Условленный знак говорил, что все благополучно, и, стараясь остаться незамеченным, открыв калитку, я прошел по аллее уже начинающих распускаться акаций к маленькому домику маркиза, служившему в прежние времена веселым уединением для любовных и всяких других забав, а теперь единственному из всех владений оставленному, и то только благодаря особой милости к нему самого Друга Народа.{78}
Согласно уставу я, еще никого не видя, был проведен Мартинианом, последним из слуг, на которого можно было положиться, в крошечную комнату без окна, освещаемую одной свечой, где я с наслаждением скинул уродливый кафтан, чтобы переодеться в розовый шелковый костюм, уже слежавшийся от долгого неупотребления, но еще не вполне потерявший тонкий аромат духов, быть может, с последнего бала в опере или даже, кто знает, в самом Версале. Я нашел приготовленными также пышный парик с голубой лентой, шпагу, правда, с поломанной рукоятью, мушки в виде сердец, бабочек и цветов и, наконец, пудру, уже два месяца невиданную мною. И я чувствовал, как вместе с одеждой возвращаются ко мне прежние легкость, остроумие, изящество, веселость, красота, беззаботность, все эти милости неба, так тщательно скрываемые в последние месяцы под отвратительной маской санкюлота.{79}
Еще раз оглядев себя в маленькое зеркало, в котором при неверном свете дрожащей в моей руке свечи снова, колеблясь, возникал столь милый и давно потерянный образ кавалера и виконта де Фраже, напудренный, нарядный и взволнованный, я вышел в гостиную. Какой сладостью наполняли сердце все, даже столь утомлявшие когда-то мелочи строго соблюдаемого этикета. Как отдыхал взор на изящных манерах, слух — на тонких остротах и изысканнейших оборотах речи. Как прекрасны казались улыбки дам в высоких, искусно изображающих различные фигуры прическах и пышных фижмах; как стройны и галантны были будто воскрешающие все великолепие дворцов нарядные кавалеры.

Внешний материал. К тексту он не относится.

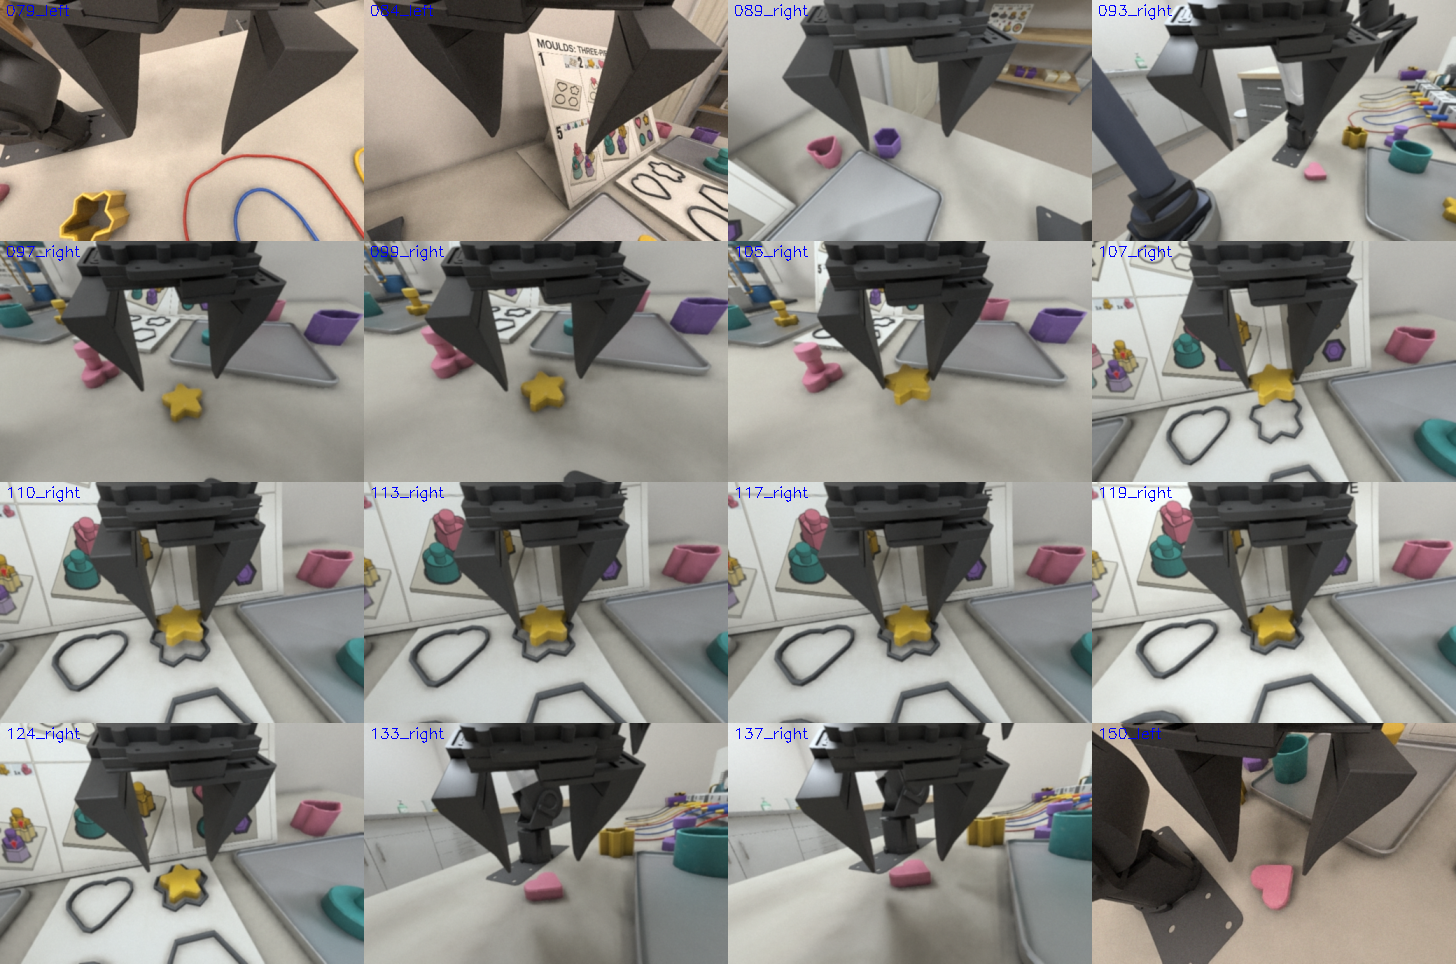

— Какие новости, дорогой виконт? — встретил меня, вставая навстречу, хозяин.
— Вы слышали, на вчерашнем приеме король сказал{80} Мондевилю: «Я не слишком завидую вам».
— Да, а австриячка{81} выдала себя головой, хлопнув дверью так, что все подвески на люстрах зазвенели.
— Мондевиль был великолепен.
— А как посмотрел король на Куаньи, который не мог сдержать улыбки.
— Это все последствия ночного приключения в маскараде.